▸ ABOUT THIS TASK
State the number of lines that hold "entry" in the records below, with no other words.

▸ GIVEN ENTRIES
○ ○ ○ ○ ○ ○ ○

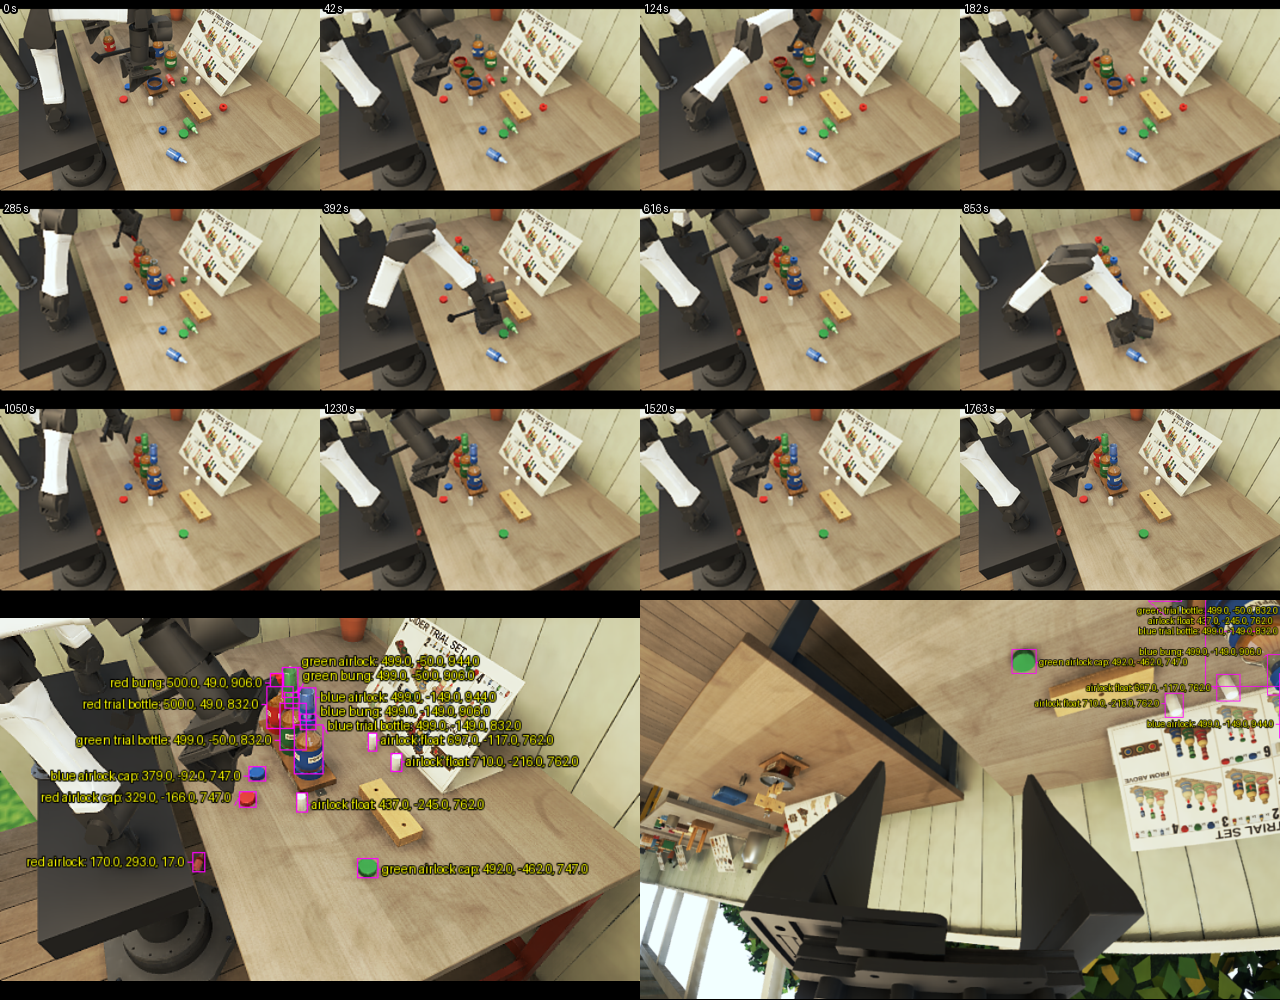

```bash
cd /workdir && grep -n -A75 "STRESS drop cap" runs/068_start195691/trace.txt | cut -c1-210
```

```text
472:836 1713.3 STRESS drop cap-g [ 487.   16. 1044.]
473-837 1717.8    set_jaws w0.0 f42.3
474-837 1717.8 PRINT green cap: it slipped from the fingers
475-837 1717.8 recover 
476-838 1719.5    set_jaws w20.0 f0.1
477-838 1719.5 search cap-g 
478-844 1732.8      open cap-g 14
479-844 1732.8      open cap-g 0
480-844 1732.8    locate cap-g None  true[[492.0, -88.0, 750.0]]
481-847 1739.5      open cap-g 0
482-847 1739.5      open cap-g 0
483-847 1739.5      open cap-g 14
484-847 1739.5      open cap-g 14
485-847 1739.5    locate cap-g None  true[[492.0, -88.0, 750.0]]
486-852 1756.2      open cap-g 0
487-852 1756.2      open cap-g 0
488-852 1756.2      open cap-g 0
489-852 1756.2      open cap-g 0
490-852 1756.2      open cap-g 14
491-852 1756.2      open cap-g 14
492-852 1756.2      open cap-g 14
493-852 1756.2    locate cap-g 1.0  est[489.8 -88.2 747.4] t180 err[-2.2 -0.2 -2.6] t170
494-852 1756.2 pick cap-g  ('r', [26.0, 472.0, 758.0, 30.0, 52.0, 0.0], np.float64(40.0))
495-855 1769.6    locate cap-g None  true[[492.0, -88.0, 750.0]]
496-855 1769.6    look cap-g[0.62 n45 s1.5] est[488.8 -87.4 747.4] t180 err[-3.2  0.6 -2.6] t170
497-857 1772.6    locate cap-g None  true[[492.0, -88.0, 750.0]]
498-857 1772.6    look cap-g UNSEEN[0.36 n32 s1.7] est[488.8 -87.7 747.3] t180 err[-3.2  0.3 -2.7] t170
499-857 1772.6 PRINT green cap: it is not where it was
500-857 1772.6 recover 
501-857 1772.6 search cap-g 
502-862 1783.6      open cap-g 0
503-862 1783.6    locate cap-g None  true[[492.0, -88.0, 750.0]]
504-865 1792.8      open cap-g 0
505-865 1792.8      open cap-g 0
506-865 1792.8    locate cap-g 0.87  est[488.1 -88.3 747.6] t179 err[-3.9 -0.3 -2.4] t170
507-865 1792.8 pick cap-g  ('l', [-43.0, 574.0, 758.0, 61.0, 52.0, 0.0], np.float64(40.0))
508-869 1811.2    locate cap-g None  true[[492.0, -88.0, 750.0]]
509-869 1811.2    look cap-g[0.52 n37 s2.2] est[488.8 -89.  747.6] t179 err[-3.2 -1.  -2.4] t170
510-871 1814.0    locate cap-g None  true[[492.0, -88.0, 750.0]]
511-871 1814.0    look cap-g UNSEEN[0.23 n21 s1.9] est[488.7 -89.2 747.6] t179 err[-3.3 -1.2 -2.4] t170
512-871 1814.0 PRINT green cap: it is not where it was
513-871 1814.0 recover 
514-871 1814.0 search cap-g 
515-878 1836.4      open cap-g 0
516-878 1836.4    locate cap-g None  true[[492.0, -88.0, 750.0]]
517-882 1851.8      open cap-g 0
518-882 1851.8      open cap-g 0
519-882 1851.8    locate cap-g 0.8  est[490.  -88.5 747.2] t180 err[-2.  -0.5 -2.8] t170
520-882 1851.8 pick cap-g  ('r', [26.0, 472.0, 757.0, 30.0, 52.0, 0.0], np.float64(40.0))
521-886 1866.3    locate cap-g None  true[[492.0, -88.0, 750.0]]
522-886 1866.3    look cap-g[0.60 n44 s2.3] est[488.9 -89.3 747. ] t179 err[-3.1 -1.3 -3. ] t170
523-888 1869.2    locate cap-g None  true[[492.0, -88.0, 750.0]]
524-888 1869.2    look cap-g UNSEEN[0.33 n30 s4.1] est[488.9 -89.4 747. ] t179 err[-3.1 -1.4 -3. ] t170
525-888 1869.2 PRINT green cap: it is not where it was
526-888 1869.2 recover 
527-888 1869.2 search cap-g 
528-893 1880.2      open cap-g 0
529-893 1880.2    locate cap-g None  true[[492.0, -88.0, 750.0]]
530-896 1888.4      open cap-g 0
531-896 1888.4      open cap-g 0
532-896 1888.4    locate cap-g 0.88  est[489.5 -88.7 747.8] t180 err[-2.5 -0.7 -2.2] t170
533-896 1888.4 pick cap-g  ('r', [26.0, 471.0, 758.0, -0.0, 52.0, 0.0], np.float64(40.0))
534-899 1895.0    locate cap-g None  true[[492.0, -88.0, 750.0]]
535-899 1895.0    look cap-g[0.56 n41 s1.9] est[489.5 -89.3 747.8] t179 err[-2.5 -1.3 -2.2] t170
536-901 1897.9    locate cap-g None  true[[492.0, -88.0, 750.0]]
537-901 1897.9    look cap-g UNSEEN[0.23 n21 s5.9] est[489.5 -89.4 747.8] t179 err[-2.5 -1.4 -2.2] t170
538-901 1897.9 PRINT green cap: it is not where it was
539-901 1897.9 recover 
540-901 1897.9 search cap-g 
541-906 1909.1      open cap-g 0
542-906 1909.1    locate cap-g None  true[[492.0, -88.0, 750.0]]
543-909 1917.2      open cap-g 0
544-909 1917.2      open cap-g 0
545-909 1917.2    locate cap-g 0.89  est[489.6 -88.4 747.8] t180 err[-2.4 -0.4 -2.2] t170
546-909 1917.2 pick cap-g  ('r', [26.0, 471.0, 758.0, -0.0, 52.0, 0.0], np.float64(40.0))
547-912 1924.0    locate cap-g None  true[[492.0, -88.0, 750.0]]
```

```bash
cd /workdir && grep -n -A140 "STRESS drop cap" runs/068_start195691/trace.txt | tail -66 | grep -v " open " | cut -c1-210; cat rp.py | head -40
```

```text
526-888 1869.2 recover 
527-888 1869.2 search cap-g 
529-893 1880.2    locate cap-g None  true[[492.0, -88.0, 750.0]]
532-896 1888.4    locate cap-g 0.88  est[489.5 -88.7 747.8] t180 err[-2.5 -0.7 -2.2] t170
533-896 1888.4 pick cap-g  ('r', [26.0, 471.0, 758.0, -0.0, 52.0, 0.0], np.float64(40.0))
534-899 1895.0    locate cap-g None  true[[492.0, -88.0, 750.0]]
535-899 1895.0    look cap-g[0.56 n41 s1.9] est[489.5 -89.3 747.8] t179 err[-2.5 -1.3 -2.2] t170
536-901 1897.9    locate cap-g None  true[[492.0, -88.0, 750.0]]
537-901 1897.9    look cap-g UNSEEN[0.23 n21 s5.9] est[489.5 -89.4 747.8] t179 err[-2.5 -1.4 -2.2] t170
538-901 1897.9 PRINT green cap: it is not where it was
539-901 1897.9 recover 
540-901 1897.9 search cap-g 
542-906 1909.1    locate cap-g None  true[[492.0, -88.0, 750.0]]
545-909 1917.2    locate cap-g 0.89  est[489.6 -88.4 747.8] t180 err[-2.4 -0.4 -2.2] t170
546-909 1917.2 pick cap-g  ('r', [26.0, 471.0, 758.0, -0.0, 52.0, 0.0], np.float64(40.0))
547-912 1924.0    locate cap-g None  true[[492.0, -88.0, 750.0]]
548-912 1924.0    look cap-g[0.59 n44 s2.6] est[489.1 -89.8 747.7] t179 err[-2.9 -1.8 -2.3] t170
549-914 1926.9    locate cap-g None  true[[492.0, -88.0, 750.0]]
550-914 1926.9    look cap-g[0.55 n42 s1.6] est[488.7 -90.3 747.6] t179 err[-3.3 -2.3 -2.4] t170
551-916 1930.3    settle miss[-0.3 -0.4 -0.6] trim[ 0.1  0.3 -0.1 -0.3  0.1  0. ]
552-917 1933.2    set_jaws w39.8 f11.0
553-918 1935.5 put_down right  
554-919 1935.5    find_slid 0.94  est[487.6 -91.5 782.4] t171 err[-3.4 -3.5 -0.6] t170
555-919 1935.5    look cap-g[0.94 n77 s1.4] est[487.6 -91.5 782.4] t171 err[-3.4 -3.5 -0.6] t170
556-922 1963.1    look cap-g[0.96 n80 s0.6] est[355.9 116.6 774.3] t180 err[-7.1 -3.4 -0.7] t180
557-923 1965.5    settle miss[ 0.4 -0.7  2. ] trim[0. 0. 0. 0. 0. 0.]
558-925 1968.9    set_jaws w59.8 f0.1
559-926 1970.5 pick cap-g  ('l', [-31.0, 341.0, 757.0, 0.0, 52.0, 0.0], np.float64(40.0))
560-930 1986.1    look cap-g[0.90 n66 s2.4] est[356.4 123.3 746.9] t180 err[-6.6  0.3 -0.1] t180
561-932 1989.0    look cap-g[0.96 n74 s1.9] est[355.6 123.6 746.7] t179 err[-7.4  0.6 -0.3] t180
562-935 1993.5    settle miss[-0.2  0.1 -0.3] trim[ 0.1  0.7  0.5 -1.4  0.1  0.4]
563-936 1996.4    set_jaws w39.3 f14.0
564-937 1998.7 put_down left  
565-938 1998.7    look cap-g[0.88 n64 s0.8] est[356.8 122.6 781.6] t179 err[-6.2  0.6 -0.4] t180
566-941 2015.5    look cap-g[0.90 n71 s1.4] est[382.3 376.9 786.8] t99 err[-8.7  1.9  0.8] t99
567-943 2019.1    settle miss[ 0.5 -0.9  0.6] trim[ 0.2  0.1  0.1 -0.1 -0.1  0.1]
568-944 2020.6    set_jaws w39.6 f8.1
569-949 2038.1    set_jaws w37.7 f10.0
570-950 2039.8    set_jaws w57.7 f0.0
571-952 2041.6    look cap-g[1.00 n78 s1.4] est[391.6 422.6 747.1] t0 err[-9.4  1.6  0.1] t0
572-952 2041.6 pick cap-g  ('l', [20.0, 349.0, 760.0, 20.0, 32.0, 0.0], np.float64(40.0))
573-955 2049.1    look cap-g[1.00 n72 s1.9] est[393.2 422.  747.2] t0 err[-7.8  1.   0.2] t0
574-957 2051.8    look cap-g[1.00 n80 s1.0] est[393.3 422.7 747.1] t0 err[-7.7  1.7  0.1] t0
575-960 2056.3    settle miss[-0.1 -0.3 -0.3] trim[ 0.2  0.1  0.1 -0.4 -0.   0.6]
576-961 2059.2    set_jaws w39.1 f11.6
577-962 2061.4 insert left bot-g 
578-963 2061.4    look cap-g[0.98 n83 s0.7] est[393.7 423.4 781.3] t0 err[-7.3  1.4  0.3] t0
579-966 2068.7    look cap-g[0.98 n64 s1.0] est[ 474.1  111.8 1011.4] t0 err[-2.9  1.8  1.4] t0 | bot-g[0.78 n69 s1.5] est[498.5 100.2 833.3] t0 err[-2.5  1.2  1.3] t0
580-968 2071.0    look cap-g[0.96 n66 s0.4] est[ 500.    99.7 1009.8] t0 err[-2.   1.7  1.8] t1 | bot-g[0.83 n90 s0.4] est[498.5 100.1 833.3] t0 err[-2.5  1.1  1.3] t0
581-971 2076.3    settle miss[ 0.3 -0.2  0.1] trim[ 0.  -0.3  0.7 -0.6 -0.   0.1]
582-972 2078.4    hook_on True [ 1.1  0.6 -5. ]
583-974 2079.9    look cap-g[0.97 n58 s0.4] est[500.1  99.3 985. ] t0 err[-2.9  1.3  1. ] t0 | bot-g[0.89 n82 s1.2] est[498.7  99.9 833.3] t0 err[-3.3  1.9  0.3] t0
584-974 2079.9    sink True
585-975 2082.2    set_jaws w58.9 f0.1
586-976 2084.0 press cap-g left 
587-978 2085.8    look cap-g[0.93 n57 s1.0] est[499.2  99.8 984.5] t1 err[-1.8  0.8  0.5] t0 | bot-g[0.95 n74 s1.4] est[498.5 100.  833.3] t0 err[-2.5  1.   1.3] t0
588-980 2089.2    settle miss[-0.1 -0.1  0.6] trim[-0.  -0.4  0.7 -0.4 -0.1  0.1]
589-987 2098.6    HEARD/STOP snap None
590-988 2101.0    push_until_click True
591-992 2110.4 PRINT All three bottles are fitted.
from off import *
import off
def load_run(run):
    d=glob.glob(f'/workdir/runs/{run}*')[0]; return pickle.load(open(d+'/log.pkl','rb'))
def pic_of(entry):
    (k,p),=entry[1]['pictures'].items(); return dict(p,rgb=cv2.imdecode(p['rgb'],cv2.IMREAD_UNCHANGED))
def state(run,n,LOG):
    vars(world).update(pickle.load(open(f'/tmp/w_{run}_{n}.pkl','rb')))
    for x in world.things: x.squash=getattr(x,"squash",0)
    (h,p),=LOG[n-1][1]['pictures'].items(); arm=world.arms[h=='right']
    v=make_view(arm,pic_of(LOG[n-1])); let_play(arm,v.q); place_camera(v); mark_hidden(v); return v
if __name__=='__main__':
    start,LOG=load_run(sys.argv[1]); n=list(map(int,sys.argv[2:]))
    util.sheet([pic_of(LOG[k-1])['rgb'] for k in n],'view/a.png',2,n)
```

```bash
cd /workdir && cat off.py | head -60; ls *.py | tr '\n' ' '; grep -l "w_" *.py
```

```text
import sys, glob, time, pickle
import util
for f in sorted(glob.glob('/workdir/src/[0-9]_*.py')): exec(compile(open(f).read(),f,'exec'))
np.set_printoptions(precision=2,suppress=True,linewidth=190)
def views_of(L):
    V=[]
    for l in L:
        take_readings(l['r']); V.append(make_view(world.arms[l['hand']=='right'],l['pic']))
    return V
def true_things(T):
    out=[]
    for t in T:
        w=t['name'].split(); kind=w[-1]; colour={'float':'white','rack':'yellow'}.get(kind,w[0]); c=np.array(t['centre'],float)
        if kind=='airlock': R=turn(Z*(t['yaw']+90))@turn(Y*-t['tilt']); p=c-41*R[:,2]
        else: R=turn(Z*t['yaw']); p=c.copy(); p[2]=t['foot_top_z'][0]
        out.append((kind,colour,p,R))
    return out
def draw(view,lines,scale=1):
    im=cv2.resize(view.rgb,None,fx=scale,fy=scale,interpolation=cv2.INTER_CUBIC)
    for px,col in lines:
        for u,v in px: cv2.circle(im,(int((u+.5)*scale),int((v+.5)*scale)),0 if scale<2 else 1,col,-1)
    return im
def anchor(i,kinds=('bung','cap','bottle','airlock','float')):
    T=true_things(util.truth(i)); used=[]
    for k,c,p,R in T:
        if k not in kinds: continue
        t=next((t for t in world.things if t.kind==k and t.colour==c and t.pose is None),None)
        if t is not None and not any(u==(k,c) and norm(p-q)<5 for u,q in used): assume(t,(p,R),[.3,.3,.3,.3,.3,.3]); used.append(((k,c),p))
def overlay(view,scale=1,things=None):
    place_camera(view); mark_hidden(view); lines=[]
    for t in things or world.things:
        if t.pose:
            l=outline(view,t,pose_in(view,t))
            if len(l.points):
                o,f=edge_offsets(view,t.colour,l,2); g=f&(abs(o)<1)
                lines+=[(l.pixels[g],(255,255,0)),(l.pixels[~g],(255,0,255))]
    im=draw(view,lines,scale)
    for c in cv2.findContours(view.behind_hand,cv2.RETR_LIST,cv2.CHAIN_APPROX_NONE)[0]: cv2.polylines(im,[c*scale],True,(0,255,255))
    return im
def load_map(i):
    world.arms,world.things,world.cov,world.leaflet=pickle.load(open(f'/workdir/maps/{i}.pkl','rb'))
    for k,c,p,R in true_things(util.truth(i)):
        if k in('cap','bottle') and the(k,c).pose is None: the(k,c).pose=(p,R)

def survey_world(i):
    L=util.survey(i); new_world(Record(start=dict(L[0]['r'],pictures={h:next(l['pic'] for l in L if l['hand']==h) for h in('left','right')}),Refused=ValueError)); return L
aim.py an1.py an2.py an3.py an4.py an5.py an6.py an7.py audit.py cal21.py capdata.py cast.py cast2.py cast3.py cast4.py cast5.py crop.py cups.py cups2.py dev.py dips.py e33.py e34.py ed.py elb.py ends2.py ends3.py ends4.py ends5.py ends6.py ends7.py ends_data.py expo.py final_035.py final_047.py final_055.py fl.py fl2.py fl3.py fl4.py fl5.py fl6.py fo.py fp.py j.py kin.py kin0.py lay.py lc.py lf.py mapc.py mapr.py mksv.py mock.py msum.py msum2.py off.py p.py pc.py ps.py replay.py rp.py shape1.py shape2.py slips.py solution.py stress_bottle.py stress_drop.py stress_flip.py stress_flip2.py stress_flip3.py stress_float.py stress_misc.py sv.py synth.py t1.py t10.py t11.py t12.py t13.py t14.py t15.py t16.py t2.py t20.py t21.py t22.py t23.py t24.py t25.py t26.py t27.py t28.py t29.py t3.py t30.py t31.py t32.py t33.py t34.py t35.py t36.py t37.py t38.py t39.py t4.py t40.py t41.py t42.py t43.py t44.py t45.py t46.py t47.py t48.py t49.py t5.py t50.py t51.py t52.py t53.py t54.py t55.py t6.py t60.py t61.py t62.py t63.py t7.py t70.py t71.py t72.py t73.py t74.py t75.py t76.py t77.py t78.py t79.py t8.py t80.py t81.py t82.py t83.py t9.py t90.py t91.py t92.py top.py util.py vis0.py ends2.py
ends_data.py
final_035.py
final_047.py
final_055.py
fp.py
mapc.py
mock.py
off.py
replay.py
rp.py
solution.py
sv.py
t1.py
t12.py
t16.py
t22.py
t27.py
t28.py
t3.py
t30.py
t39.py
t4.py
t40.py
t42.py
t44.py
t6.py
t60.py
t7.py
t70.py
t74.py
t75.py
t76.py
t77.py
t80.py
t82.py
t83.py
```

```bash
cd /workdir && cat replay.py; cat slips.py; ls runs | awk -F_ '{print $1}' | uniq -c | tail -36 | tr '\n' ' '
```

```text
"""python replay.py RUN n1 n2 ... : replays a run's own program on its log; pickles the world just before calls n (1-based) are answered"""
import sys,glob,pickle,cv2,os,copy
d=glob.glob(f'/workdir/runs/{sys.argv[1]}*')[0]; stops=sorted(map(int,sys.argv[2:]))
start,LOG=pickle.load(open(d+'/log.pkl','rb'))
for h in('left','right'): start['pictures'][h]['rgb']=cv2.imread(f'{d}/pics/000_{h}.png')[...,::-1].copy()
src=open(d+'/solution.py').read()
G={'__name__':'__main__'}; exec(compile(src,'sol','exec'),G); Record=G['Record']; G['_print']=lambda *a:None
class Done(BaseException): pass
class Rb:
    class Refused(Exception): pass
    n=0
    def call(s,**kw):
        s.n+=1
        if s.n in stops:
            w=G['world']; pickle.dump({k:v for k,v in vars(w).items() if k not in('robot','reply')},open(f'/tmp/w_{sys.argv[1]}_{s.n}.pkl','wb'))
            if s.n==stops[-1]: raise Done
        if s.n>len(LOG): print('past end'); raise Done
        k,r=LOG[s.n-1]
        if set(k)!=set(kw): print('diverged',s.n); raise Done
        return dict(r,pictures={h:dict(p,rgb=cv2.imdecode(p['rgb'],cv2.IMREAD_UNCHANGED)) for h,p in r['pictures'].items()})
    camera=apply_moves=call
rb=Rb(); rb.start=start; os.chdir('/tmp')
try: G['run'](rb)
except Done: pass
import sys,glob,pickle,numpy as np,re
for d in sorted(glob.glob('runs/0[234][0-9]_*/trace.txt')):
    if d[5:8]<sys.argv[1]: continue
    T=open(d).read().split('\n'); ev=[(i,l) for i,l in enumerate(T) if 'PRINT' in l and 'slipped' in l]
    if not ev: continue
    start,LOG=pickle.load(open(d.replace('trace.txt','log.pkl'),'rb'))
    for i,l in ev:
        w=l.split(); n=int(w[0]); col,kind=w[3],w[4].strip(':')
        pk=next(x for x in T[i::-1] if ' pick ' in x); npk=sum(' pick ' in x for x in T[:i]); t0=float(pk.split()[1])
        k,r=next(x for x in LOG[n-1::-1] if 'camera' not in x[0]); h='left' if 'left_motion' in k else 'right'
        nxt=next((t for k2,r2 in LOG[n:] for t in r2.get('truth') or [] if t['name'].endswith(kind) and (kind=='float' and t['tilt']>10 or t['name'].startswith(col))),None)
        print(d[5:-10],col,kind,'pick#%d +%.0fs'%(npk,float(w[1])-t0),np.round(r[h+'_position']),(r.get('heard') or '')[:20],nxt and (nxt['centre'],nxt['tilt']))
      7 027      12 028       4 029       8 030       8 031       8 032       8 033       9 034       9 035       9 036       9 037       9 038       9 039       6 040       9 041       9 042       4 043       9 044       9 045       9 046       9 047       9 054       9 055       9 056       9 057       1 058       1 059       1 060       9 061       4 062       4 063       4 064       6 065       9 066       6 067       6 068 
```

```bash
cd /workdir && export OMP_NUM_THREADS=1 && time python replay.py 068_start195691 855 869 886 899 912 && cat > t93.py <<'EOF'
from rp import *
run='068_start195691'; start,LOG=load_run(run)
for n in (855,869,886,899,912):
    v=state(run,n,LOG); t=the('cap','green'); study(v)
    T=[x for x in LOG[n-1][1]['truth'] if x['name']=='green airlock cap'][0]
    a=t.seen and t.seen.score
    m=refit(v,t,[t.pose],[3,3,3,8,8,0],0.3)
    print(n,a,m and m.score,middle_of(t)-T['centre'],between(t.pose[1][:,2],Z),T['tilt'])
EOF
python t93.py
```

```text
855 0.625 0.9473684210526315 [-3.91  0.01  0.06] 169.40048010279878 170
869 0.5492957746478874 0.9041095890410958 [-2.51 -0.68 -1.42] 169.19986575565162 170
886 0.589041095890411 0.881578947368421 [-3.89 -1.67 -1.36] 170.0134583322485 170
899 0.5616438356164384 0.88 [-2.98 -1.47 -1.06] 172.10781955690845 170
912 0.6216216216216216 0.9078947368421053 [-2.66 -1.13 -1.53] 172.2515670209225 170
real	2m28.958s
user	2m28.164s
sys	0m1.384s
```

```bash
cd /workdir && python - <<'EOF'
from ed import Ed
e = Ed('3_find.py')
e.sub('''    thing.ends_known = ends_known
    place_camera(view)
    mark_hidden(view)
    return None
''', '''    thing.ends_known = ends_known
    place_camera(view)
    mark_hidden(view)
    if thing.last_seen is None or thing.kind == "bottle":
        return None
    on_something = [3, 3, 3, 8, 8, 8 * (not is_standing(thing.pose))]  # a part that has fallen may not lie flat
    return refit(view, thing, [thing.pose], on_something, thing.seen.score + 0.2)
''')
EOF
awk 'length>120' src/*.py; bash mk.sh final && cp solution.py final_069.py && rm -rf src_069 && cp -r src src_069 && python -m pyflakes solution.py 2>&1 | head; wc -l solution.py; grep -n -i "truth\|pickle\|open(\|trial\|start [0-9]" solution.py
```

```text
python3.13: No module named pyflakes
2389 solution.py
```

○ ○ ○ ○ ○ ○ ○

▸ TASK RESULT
2